Put A Sock On It

A few of you reading this may be old enough to remember when most seed came in burlap sacks. Farmers had to lift them by hand and manually pour the grain into a drill, which then dropped those kernels two or three feet into the soft ground to be covered over. That made for some pretty gentle grain handling.

Today, however, things are much different. Cereal grains are handled in bulk while canola seed is sold in large-capacity totes, and all of it will end up passing through an auger a couple of times before dropping into the seed tank on an air drill.

After that, it’s blown at a relatively high speed through a seeder’s piping system before coming out an opener. Each stage along that route from the bin to the soil holds a risk of handling damage for seed.

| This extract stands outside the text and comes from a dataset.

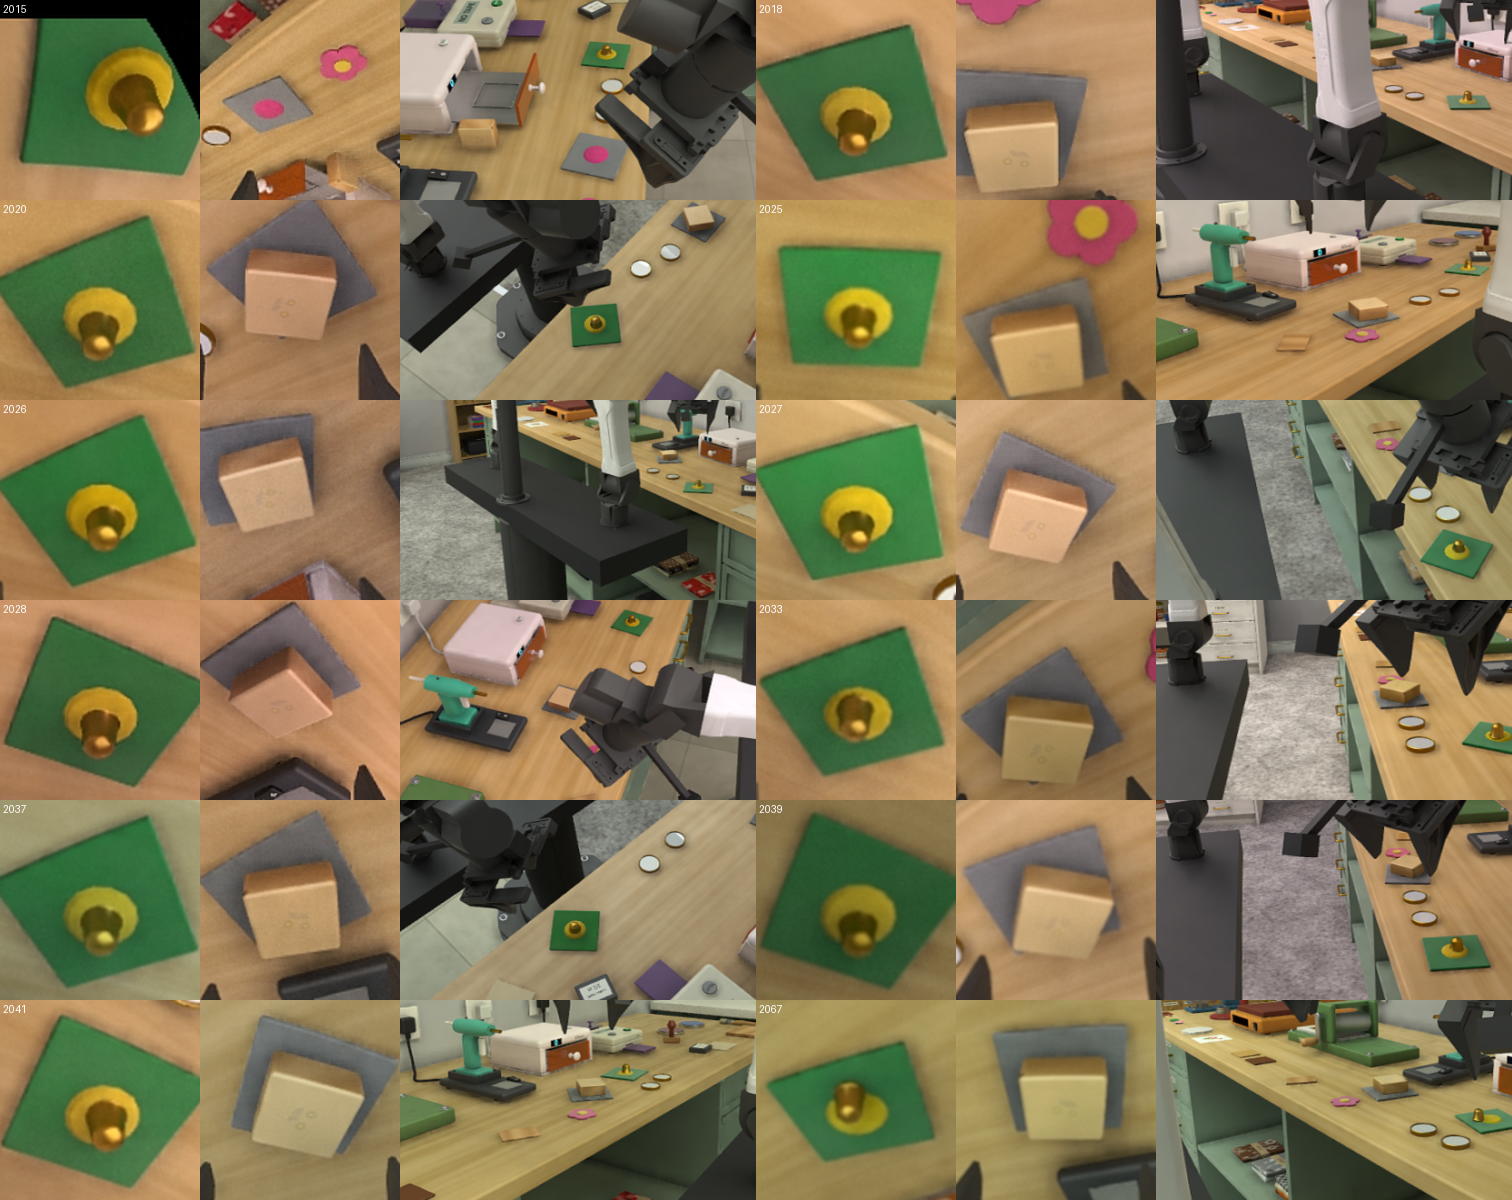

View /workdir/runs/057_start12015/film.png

Damaged seed is less likely to germinate. And as growers increasingly target precise plant populations, seeding-rate calculations made without factoring in losses from handling may lead to reduced yields. But how do you find out if your seeder is spitting out damaged seed? Put a sock on it, says Rick Taillieu, grower relations and extension coordinator at the Alberta Canola Producers Commission.


He’s talking about tying an old sock to the end of a delivery tube on an air seeder and taking a sample of the seed that comes out. Comparing those kernels to seed in the tank, and seed still stored in the bin will provide a good indication whether or not damage is occurring at any step along the way.

“I think it’s a bigger problem than most people realize, because most people don’t check,” says Taillieu. “What happens after we run it up the auger into a truck? What happens after we pass it through a very small auger to get it into the drill, and what happens through the (drill’s) distribution system?”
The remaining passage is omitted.